It was great! I had passes into the locker rooms. I talked to Walt Frazier and so, I, in the three years never made more than $3000, because I really couldn't draw. I had a formula. I stole from Savignac and Andre Francois people who I thought couldn't draw. I mean I was that stupid. Does that makes sense? People who were doing that kind of simplified, they weren't cartoons, but they were quote humurous illustruations.
And I thought, "Well I can do that. "I don't have to really draw to do that." So, I did that, and at the end of three years I thought, "It's over, I'm making $3,000 a year. "It's not going anywhere, "I can't go back to graphic design." And then this nagging voice said, "It's time to learn how to draw." (laughs) At 28, I think, "Okay, now I know why I have to learn how to draw." I did the usual, typical, drawing everything, drawing anything, drawing on location, copying stuff, whatever.
And a year later, I could draw a little. And then the question became: okay, now you can draw a little, what are you going to draw? I thought it didn't work when I made quotes of portfolio for art directors. I mean I was trying to please somebody out there. And I was following their comments, which would be "you need more book jackets." (laughs) I'd go home and do some, alright.

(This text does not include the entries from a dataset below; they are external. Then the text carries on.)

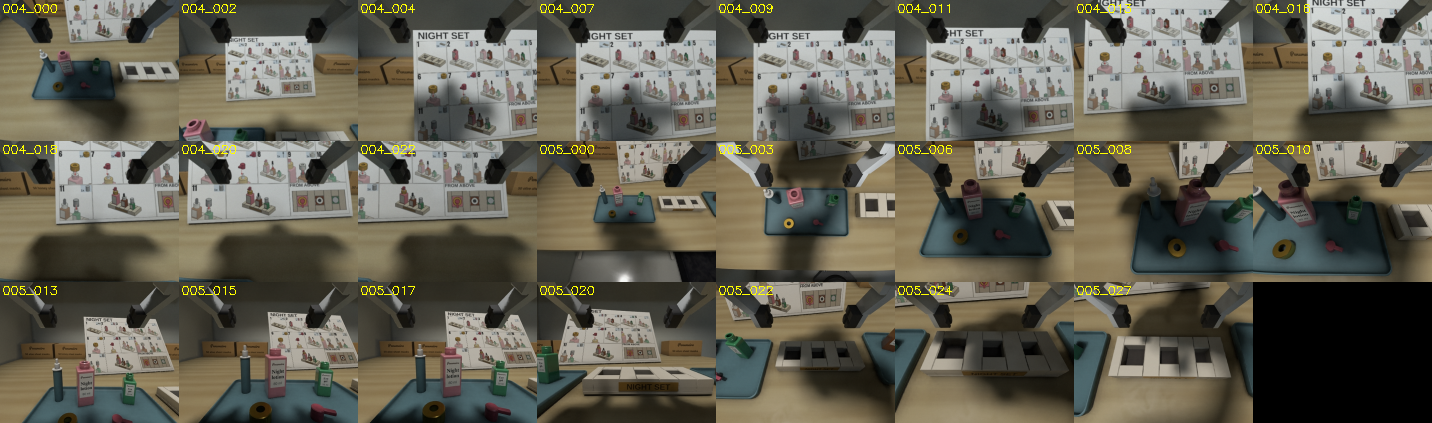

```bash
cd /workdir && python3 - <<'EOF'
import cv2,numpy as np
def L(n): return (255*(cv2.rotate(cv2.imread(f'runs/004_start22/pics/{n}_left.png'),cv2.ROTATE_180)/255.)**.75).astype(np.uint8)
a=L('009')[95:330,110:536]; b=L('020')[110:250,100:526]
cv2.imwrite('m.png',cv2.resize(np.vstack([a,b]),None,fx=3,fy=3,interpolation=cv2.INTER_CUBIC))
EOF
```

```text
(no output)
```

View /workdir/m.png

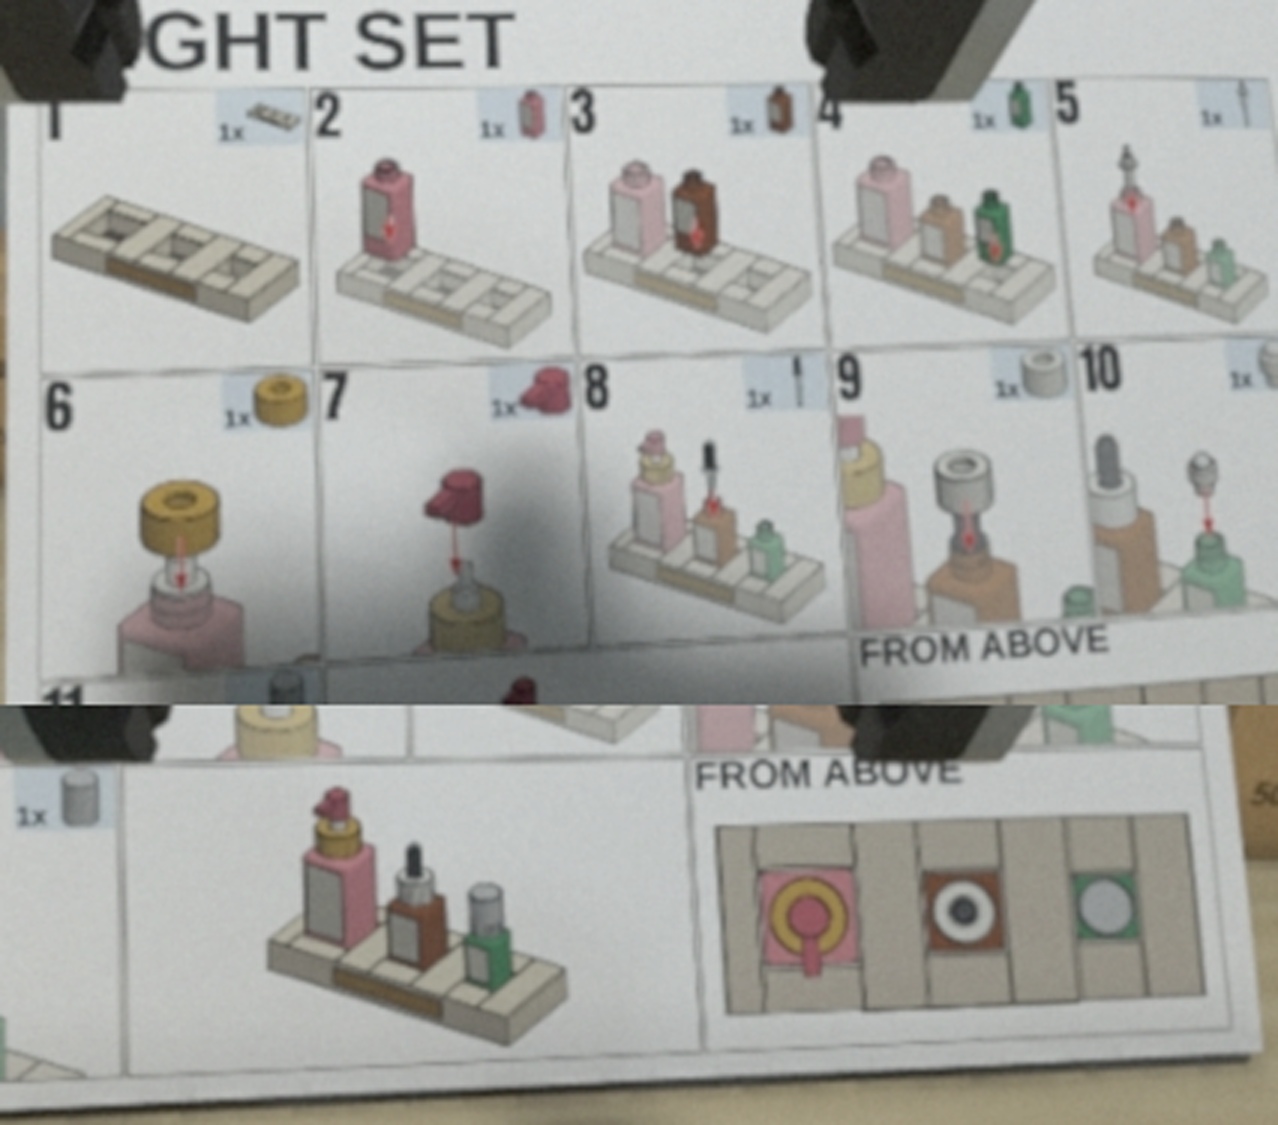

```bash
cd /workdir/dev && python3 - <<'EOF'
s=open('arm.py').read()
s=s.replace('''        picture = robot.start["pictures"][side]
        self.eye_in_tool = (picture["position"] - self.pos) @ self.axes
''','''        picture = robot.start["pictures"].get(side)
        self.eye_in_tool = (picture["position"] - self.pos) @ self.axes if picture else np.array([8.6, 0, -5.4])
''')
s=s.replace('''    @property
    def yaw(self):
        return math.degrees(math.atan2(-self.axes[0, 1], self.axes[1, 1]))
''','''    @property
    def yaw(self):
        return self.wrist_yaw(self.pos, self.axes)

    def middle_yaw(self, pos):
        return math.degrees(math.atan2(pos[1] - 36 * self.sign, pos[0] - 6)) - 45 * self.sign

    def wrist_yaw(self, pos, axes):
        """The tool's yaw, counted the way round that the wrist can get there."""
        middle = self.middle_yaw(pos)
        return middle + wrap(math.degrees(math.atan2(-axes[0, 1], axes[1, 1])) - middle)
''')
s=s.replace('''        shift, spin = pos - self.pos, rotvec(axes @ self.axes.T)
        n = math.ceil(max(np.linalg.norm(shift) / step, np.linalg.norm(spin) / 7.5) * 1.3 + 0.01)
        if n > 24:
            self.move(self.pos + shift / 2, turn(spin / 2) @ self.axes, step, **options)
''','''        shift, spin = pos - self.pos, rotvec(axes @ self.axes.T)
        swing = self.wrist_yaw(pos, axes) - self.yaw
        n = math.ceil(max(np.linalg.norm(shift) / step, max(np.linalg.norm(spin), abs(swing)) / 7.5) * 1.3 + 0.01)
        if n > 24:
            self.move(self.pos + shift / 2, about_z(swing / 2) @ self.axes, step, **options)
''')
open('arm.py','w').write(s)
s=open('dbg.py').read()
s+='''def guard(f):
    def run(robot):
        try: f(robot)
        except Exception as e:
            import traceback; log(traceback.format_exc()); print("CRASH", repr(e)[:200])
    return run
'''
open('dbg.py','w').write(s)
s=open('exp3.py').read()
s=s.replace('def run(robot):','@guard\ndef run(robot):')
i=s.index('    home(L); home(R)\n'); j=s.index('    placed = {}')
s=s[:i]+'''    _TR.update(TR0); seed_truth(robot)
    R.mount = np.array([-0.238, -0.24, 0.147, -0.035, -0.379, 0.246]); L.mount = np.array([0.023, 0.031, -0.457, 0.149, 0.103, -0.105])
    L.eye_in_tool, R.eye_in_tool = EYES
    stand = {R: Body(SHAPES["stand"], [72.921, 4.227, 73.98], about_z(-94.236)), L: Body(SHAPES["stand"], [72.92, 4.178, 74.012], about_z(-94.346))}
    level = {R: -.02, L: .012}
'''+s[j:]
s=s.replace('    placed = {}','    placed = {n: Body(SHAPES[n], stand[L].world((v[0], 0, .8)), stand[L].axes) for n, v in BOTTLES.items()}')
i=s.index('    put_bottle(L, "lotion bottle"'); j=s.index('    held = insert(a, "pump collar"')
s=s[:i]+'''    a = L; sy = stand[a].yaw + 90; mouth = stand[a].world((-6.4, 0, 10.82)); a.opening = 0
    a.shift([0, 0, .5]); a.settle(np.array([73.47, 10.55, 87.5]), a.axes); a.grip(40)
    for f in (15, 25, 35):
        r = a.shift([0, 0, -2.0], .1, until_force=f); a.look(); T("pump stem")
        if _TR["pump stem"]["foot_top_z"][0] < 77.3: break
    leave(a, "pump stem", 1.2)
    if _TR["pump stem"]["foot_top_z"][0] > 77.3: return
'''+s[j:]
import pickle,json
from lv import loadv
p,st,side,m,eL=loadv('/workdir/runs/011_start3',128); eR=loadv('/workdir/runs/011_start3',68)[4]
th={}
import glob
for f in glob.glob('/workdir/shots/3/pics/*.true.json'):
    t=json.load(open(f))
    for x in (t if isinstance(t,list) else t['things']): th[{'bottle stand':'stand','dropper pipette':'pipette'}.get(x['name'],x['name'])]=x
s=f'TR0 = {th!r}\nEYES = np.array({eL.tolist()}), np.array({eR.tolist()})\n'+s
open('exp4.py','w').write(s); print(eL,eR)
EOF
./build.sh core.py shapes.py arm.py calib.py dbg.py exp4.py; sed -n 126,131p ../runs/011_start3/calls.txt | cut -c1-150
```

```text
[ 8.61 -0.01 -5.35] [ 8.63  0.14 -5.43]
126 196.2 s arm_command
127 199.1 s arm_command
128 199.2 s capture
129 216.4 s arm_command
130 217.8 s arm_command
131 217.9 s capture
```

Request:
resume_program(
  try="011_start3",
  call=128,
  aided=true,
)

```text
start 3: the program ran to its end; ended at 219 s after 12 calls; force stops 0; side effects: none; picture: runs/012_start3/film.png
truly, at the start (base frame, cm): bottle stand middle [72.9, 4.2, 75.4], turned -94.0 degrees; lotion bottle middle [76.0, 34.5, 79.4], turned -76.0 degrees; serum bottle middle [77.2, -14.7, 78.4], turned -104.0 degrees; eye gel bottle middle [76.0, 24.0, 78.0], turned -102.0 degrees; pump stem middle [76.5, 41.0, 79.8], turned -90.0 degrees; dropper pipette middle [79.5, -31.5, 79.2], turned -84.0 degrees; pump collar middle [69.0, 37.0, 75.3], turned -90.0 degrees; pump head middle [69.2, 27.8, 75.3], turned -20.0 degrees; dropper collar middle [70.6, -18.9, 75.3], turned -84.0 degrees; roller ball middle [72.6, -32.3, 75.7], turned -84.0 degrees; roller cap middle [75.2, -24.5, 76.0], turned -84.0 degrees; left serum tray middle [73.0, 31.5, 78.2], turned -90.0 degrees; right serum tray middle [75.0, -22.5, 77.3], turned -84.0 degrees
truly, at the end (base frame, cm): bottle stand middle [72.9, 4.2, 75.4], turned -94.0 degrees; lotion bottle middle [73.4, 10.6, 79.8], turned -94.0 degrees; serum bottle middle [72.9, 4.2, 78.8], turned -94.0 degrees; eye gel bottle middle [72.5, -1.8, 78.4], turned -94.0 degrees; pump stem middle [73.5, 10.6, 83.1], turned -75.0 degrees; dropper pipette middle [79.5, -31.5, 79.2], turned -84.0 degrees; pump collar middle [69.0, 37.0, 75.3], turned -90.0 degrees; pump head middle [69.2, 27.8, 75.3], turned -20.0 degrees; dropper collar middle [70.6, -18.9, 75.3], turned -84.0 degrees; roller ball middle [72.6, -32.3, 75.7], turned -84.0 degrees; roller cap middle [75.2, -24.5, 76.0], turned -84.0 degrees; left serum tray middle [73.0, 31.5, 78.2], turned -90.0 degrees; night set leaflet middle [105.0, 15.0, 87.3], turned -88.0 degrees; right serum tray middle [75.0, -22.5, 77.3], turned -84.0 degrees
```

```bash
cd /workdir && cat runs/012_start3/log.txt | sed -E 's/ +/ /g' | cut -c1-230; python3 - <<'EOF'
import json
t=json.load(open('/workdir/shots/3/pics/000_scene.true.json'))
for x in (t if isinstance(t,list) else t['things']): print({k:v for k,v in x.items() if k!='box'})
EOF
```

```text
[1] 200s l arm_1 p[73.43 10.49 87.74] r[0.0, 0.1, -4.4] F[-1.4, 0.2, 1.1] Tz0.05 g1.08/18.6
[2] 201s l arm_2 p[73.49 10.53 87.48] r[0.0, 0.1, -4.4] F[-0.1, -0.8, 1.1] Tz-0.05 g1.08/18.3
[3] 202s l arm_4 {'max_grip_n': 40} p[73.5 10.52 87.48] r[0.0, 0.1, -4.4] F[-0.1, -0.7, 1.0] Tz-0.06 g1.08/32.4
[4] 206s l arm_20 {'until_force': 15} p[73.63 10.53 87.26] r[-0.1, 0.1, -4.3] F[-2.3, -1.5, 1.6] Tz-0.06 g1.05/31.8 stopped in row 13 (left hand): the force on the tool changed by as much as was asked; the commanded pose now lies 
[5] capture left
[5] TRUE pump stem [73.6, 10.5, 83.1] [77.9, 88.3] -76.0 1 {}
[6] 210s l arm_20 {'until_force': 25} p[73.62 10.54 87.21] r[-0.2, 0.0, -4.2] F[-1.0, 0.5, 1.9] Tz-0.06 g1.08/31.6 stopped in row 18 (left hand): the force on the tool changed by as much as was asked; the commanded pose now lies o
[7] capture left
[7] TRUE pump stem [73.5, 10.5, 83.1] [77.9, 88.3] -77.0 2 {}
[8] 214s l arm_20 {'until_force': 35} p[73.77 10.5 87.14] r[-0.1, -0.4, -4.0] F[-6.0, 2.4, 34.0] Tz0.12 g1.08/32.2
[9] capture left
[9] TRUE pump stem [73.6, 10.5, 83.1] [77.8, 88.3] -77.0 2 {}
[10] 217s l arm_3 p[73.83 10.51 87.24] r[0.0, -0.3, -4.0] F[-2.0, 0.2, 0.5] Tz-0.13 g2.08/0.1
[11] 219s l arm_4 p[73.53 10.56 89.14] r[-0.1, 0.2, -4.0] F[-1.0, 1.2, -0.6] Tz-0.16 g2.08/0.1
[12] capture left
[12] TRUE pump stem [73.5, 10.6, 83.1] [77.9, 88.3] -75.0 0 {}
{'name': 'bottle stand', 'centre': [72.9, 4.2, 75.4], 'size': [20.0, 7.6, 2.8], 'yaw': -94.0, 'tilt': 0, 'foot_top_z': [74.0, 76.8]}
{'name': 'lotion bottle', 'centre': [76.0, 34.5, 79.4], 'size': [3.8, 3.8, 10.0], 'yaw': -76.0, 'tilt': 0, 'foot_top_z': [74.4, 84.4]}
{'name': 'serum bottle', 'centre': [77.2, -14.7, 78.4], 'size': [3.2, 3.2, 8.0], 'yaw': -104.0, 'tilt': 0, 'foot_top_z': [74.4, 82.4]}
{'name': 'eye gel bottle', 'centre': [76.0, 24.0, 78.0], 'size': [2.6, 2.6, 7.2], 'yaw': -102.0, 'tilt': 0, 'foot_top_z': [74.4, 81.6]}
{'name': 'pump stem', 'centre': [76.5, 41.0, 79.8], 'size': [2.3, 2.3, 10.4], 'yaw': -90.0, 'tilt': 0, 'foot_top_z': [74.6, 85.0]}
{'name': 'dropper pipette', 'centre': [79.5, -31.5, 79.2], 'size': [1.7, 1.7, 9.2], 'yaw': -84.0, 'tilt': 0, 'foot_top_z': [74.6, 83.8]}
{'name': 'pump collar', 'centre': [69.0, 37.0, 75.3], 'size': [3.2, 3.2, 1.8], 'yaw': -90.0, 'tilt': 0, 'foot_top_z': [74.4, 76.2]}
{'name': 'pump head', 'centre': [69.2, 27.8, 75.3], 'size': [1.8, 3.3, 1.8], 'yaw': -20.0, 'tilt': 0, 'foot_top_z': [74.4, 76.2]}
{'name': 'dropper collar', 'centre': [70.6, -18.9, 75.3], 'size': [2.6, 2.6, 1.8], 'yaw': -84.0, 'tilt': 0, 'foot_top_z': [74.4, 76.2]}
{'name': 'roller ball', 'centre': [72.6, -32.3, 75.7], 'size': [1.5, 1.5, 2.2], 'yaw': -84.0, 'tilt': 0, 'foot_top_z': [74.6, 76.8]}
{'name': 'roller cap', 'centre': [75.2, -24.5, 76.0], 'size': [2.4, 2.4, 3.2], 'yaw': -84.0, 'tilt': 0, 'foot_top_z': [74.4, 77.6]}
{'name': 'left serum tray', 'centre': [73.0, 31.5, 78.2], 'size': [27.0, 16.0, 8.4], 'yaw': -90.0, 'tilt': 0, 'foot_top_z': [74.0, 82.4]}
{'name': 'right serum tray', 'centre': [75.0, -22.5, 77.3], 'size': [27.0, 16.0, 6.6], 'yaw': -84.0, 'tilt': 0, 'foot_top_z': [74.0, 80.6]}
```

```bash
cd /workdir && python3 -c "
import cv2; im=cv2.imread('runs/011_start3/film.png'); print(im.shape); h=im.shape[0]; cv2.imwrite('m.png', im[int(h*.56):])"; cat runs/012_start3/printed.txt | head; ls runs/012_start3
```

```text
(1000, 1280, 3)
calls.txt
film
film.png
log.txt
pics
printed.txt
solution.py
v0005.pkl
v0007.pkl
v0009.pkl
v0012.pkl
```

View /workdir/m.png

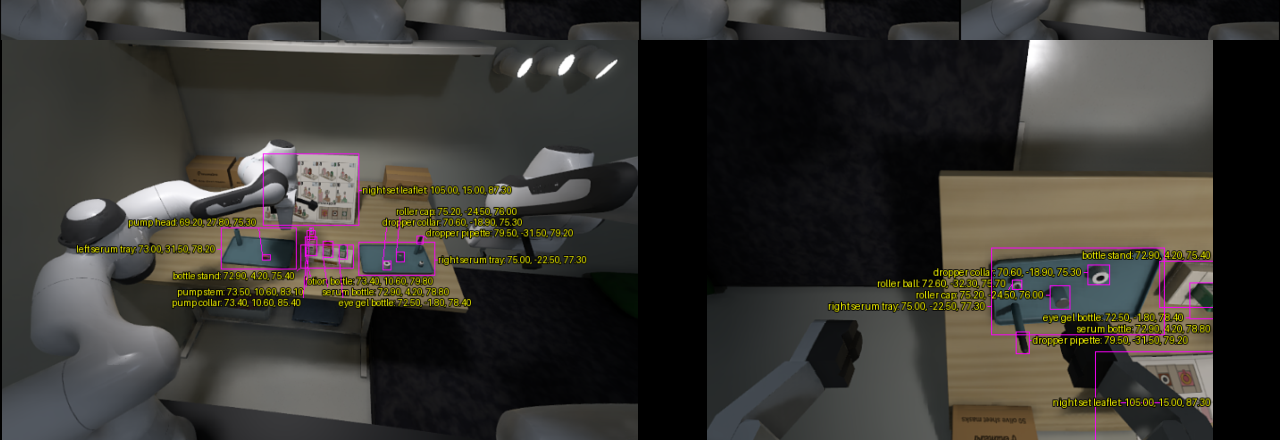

And then it never hit me that they were book jacket art directors. And then the next person would say, "You got too many book jackets in here. "You need more dogs." And I'd go home and do dogs. Anyway, so I made a list when I was 28. I said, "Why don't you make a list of things "you really know about." So, I made a list, and the first thing that came up were cows. I was brought up on a dairy farm, and next to I wrote, "I have never drawn a cow." I've drawn a lot of buffalos, hyenas, whatever, whatever.
The next thing that came up was deer. We hunted them, we ate them, we butchered them. I have never drawn a deer, and it's beginning to occur to me that the things I actually know about, and have lived through, and have a real sense of, are not turning up in my pictures. And the third thing that came up was guns. My brother's been carrying a handgun since he was 15. He's now 78. He works 60 hours a week as a boat mechanic.
He still, the last time I was home, he bent over a motor, and he still has a handgun taped to his back. And he lives in a town of 500 people. I said to him, "Bruce, "you're still taping a gun to the middle of your back?" I mean, here we are at the boat yard. It's just you and me (laughs) and some cranes and a canal. I mean, it's beautiful out here. "What are you afraid of?" And he says to me what he always says to me, and he's probably right, he looked at me and he said, "You know something, you live in New York too long." (laughs) And I thought, "Right on." So guns came up.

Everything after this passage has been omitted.